Ashford,
Alabama was still a small town in the rural south when my mom and I
moved there when I was four. It was a place where farmers and their
families came to buy groceries, clothing and anything else they
needed. My mom worked at a cotton gin that also sold pesticide and
fertilizer. My grandfather owned a machine shop that existed to
repair farm equipment and build peanut trailers and such other things
as farmers needed. Every business in town was kept in business by the
farmers. These farmers were self-employed. They had to be jack of all
trades and worked doing what needed to be done without regard to 9 to
5 schedules or any schedule more exact than getting it all done. They
were always busy doing things that had to get done but seldom had
appointments to keep at an exact time.
Everyone
else sold something or provided some service to the farmers and
needed to be at their place of business ready to do business when the
farmers needed something and dropped by to get it. For example, I
worked for my grandfather every summer at the machine shop. I never
saw hours posted. We were typically there by 9 am and where almost
always there by ten but there were exceptions. We were all on farmer
time, which is not 9 to 5 or tightly scheduled by exact time
appointments but is more about being there to do your business so
many more times than not when the farmer drops by that the farmer
feels safe just dropping by and will be surprised and disappointed
not to find you there. The occasional surprise is expected and
accepted as long as you are there so routinely that not being there
is a real surprise and so unusual that the farmer will still expect
you to be there the next time he drops by.
I always
walked fast enough in relation to other people during my adolescent
years to amuse others with my obvious frustration at the way almost
everyone else ambled and eased along. I could never stay with the
flow of traffic, either in the halls at school or anywhere else and
constantly felt that everyone else was in my way. It was not that I
was in a hurry to get anyplace. I knew where I wanted to go but
almost never had an appointment to keep or even any strong sense of
what time it was according to the clock. It just felt to me as if
everyone else just naturally oozed through the day at a pace that was
totally unnatural to me.
Later, when
my life changed and I had appointments with various people at
definite times, I would, at first, often simply forget to show up.
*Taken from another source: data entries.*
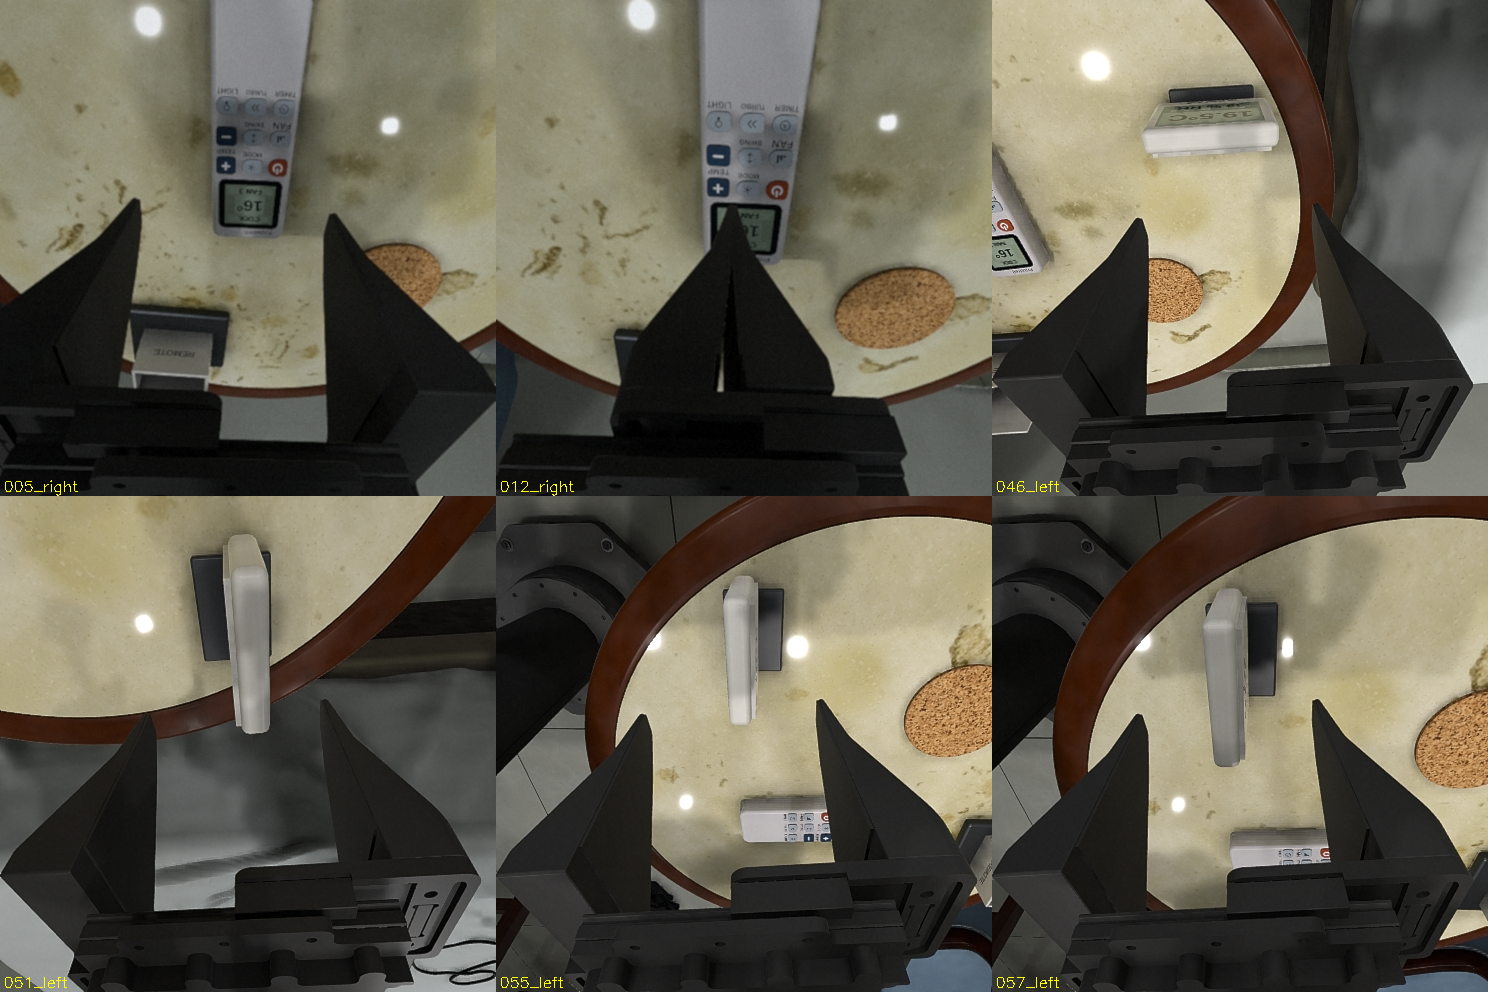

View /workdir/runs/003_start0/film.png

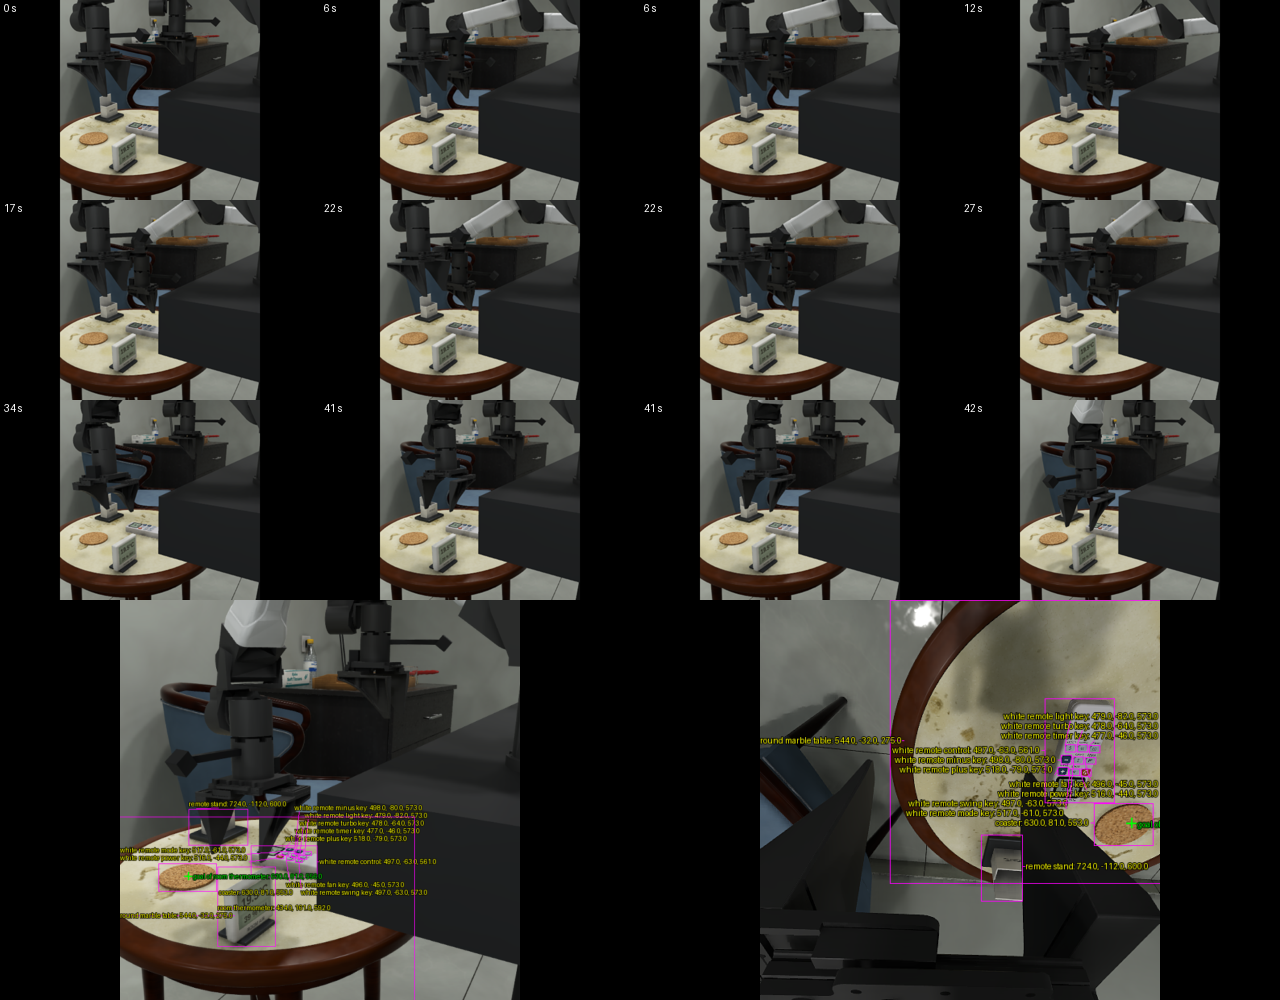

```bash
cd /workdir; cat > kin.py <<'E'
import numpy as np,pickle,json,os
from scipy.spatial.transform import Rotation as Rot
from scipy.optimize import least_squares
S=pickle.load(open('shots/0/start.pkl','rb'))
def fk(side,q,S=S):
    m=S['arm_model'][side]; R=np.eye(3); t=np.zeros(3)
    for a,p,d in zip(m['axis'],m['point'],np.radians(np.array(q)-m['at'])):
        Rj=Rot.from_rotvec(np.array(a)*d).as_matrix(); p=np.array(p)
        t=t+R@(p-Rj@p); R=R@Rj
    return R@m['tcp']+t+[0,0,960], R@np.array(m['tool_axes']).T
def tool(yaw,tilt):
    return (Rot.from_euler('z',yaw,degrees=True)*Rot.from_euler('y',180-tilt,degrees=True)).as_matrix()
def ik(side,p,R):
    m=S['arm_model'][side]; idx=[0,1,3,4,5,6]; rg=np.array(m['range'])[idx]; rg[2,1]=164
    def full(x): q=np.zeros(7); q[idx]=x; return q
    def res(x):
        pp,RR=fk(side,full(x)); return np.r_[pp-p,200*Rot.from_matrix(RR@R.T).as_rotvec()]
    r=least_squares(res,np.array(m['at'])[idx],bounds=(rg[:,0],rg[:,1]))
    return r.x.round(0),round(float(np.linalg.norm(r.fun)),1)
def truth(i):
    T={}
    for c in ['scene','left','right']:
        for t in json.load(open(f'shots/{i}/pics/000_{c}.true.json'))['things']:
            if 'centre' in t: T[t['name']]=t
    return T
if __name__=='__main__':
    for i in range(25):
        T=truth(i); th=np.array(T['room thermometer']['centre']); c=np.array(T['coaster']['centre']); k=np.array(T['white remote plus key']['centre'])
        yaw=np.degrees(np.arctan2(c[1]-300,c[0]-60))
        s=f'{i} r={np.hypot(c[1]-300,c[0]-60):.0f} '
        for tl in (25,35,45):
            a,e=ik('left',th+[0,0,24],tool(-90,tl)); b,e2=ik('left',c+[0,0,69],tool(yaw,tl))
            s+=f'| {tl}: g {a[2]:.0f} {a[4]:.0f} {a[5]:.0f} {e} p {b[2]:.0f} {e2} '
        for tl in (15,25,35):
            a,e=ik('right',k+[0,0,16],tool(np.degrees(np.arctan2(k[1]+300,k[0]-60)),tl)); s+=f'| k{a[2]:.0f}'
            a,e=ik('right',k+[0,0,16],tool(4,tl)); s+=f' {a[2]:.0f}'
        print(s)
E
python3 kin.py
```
I
was never aware of the ticking of the clock even as I was intensely
aware of how much more slowly most of the people around me moved than
the pace that felt natural to me. I later learned to compensate by
wearing a wrist watch and looking at it often as a symptom of my
low-level frustration at being out of sync with most of the people
who flowed through their own lives around me as I moved through my
own at a frustrated crawl from my perspective but break-neck speed
from theirs. I always remind myself of the white rabbit from Lewis
Carroll’s work and often describe myself that way to others as a
form of self-depreciating humor intended to signal my awareness of
looking silly and my lack of offense at the amusement others find in
my constant, mad dash to wherever it is I happen to be going at any
given time.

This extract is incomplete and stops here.